A
cada novo filme de Tim Burton há uma dúvida que começa a instalar-se: como
distinguir a recriação artística do mesmo tema como marca de autor e o
labirinto obsessivo e laxante de figuras que compõem um imaginário formal? Esta
nossa inquietação conduz-nos a uma outra: como sobrevive o autor de Nightmare Before Christmas no interior
de uma Hollywood que a cada pirotécnia audiovisual se expõe cada vez mais como
“máquina de impossibilidade” a mostrar a catástrofe sistemática da experiência
estética do cinema? Há que perceber que
a estética digital no cinema é ainda só um bebezinho a fazer “birras
estrondosas”. Ela apenas ainda tenta mimar esteticamente os mecanismos
fragmentários de (des)atenção do humano, com esse movimento incessante, rápido,
inebriante. Se o movimento está na base da e-moção, os próximos anos desta
estética perceberão necessariamente que essa emoção, pode ter como base
exterior um aturdimento visual, mas precisa de construir a sua dimensão
interior. O cinema neo-clássico ainda não consegue criar ficções que
reencadeiem politicamente o espectador. Resultado: nobody cares, yet.
Perante
isto, tudo é invadido de um “colesterol narrativo” que serve o efeito. Em Tim
Burton, perfeitamente imerso neste universo, o efeito é interessante. Isto porque
já desde o início da sua carreira que o norte-americano é sobretudo um
experimentador plástico, cromático, numa carreira de homenagem ao género
fantástico, aos ambientes série B, reescrevendo o seu imaginário gótico-familiar
(infantil?) por sobre essa herança. É mantendo essa sua posição de iconoclasta
que Tim Burton consegue “sobreviver” na paisagem mainstream como autor
munido do seu ator fetiche, Johnny Deep, que vai modelando, multifacetando como
rosto chave desta tarefa em continuum
de revisitação do imaginário fantástico. Neste árduo trilho de sobrevivência de
um “artesão”, Dark Shadows, para além de uma coleção interminável
de referências ao género, que vai deste Deep-Nosferatu a True Blood, e da premissa de choque e gag de um vampiro do século XVIII que acorda nos anos 70, pouco
tem a dizer. Ou melhor, toda a construção de cenários, da composição em
profundidade ou do esoterismo da representação (todos gozam muito,
especialmente Eva Green, com esta oportunidade de se ser “inteligente” no seio
de uma oportunidade desmiolada), que é o que é verdadeiramente “dito” em Dark
Shadows, surge acabrunhado nesse borrão narrativo que os envolve. O carregamento
energético de detalhes redundantes acabam por homogeneizar um bonito “bolo”

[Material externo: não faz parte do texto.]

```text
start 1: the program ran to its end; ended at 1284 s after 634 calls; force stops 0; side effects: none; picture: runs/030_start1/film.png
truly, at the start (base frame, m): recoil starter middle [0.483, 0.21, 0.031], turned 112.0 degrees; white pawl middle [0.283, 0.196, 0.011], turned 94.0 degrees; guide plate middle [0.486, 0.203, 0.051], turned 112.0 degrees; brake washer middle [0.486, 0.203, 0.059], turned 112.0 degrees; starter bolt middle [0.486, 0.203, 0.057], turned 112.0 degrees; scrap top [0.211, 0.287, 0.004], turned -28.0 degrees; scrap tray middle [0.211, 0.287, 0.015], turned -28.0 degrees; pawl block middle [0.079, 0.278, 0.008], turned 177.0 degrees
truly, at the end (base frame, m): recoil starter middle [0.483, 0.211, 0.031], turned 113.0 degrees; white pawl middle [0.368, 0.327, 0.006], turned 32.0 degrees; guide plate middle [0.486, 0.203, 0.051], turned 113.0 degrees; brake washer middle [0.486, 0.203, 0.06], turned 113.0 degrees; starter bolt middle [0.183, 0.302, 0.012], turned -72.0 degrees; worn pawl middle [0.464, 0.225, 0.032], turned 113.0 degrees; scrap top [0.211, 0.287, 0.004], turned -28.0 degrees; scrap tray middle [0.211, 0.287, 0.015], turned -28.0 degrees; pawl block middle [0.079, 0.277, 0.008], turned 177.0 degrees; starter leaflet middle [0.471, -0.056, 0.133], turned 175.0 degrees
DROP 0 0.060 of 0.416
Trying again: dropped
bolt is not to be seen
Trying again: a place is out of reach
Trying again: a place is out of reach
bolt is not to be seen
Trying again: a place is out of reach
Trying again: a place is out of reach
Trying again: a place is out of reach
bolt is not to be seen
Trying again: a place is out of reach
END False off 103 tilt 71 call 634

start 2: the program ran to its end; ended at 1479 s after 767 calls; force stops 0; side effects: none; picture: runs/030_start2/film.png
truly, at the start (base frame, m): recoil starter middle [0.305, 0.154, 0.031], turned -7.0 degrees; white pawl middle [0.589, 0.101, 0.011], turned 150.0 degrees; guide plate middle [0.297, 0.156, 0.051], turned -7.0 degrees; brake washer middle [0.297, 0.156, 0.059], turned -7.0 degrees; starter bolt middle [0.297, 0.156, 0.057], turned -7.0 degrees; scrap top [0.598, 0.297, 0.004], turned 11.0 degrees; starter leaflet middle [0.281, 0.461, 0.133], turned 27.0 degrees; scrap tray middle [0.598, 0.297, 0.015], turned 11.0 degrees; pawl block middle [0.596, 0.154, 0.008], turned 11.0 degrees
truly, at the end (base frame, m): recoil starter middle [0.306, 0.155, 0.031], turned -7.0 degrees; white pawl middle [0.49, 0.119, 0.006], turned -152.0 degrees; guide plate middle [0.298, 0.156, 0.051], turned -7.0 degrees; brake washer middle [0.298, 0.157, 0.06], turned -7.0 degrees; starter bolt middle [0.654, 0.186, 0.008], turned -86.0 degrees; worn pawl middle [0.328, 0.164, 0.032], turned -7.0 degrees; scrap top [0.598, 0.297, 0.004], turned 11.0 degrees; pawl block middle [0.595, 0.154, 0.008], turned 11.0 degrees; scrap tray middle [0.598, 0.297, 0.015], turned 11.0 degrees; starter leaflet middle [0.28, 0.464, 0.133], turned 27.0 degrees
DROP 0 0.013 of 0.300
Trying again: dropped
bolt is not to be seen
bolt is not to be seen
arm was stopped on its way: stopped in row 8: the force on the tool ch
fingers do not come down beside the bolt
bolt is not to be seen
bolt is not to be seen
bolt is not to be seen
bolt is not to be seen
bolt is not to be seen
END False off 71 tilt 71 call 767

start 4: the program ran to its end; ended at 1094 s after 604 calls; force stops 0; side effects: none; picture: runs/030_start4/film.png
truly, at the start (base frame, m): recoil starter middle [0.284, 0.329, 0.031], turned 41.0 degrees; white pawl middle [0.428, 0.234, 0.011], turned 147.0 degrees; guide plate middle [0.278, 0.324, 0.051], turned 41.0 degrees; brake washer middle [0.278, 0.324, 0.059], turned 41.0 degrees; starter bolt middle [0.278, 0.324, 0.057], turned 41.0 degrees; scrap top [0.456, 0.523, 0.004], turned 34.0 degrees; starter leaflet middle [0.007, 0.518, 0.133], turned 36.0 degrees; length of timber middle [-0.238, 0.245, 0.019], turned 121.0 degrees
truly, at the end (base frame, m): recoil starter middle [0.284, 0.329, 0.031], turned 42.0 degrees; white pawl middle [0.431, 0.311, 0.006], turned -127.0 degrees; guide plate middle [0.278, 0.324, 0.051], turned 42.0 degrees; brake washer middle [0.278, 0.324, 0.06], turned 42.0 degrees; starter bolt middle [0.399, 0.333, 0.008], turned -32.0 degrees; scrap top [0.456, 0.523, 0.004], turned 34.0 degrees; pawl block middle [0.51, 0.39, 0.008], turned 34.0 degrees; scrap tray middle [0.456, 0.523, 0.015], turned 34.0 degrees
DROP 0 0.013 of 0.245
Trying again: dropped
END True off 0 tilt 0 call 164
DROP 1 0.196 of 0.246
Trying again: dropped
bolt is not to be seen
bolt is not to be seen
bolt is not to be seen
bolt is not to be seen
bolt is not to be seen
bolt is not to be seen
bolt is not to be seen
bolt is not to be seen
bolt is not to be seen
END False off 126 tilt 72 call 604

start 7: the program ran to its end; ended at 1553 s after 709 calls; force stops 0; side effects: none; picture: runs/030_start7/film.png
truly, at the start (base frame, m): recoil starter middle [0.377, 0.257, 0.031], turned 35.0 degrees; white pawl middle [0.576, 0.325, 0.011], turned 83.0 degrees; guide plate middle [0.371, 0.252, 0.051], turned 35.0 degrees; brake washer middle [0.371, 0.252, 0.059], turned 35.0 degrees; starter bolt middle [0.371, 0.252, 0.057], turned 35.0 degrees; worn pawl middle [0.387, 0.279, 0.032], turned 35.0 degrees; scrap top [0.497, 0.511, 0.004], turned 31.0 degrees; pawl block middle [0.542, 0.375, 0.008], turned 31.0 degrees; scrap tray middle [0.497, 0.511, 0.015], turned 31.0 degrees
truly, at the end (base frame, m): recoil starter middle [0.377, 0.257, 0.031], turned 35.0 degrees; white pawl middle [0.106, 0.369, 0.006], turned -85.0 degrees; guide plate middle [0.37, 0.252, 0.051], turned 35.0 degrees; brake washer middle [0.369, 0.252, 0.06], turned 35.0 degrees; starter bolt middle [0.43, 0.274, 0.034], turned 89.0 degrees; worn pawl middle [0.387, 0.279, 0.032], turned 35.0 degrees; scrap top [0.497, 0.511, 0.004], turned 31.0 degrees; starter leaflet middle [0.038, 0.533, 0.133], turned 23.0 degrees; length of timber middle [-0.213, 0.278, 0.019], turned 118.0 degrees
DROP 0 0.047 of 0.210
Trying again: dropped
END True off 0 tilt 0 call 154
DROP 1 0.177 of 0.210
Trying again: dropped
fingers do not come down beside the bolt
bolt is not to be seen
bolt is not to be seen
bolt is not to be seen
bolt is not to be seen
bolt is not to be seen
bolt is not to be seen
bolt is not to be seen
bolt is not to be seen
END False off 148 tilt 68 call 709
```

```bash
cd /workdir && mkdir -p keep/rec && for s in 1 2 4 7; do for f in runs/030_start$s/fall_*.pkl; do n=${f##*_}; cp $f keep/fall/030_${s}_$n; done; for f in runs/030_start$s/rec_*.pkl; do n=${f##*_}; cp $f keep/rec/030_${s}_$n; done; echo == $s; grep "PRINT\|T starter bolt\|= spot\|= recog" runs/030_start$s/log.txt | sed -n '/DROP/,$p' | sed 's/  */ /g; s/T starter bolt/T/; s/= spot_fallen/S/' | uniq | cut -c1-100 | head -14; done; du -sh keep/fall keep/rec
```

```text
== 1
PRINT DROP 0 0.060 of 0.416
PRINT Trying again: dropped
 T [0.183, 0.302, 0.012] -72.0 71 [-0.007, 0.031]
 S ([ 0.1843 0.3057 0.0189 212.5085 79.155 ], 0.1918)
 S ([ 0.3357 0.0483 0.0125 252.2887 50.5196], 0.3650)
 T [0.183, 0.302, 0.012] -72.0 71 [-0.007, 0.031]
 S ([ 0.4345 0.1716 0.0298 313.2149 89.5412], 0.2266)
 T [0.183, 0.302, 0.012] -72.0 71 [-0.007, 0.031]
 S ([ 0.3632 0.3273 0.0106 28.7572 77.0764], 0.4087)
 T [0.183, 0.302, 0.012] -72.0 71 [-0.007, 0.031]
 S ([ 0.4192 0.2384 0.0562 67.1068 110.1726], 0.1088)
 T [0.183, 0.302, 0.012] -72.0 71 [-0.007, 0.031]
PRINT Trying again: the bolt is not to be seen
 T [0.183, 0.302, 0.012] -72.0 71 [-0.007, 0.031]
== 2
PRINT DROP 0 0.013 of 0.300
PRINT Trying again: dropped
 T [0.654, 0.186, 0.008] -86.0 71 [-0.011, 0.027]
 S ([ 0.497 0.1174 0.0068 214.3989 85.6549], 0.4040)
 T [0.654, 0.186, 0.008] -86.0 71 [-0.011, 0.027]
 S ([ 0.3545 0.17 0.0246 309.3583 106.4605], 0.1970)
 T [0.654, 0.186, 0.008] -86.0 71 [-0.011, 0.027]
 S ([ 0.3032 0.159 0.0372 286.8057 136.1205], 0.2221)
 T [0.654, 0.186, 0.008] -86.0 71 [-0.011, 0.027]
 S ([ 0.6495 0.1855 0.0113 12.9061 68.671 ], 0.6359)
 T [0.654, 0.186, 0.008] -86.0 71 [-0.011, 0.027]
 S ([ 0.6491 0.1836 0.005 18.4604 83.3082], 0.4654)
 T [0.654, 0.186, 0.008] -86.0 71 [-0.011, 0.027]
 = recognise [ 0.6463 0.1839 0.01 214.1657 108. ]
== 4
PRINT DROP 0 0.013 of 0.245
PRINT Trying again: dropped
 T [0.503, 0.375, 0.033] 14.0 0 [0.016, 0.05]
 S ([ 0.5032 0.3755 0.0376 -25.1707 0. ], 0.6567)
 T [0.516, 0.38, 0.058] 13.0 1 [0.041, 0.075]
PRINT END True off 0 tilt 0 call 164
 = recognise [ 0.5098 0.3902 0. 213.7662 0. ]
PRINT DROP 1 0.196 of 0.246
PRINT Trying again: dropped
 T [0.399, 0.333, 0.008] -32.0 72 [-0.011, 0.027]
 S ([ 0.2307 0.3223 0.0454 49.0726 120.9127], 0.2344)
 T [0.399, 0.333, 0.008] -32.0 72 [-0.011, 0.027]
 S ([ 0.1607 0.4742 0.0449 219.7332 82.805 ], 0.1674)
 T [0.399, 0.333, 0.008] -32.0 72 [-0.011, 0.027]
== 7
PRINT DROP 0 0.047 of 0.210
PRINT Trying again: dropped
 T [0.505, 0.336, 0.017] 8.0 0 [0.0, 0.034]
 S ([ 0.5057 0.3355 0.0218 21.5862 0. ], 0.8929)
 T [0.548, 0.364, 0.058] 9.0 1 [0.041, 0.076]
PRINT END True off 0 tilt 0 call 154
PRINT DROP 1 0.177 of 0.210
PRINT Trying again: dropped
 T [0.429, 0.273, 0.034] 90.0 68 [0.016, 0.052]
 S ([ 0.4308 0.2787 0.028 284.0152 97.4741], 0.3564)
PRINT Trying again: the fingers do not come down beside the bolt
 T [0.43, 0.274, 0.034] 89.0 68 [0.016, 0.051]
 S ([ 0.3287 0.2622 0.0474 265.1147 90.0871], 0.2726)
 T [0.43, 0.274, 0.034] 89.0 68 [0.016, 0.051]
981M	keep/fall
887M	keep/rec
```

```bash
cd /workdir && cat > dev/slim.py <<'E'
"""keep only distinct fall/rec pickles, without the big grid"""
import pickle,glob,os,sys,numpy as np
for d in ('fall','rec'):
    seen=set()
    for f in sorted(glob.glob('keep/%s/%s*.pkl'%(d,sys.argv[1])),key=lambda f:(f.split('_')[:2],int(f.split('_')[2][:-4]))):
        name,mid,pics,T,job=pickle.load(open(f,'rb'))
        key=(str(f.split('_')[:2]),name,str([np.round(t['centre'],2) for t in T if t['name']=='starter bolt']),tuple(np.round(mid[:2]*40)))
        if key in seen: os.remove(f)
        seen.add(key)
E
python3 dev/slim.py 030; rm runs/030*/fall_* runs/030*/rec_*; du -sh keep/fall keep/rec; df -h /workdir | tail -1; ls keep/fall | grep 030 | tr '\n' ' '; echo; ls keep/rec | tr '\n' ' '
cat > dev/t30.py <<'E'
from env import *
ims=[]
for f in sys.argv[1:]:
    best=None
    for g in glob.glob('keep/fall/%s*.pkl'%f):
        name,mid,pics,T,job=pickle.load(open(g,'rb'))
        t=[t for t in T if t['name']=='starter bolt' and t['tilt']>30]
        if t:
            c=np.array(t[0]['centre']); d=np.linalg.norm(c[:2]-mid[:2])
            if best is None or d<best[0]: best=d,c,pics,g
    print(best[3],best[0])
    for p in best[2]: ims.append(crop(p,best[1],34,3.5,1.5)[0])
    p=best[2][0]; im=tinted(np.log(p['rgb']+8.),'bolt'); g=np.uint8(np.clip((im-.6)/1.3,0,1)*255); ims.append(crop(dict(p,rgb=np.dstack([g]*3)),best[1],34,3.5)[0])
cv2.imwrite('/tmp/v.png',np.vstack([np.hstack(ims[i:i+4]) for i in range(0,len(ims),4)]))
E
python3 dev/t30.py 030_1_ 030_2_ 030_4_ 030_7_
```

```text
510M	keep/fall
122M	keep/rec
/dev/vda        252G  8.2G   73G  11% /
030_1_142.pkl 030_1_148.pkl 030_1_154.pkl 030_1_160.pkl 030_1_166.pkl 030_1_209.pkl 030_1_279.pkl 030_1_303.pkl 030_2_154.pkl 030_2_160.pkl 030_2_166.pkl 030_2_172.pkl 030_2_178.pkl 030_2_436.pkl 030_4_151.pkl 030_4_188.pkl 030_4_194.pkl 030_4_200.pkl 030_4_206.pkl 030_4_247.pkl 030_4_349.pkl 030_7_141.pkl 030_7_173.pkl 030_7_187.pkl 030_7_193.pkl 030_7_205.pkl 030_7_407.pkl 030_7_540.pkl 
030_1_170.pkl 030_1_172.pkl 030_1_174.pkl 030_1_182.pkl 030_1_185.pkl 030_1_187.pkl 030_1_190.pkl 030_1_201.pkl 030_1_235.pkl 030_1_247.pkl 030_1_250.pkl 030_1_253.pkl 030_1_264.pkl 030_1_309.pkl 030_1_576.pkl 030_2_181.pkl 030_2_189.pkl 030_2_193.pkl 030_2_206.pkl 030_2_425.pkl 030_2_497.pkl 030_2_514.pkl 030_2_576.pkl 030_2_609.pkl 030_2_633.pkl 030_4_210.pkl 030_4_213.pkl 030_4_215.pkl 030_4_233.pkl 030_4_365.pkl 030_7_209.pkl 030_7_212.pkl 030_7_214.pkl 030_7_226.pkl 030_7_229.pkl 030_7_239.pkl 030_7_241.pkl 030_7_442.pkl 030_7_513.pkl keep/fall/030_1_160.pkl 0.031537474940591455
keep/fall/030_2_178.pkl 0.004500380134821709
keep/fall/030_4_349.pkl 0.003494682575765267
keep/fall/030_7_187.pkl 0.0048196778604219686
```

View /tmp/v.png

digital que parece a cada momento querer extrair as suas impurezas, isto é, a
presença humana. Os atores de carne e osso, por mais malabarismos que façam,
estão sempre em background como
presença incomodativa parecendo introduzir no sistema uma falha
incompreensível. Desta feita, a criação de ambientes parece transcender o
efeito da sugestão e funcionar como recreio para entreter as criaturas em que se tornaram os espectadores. No fundo, se são capazes de me perdoar a expressão, é como se
estivéssemos a ver um Tourneur só que explicado para atrasados mentais.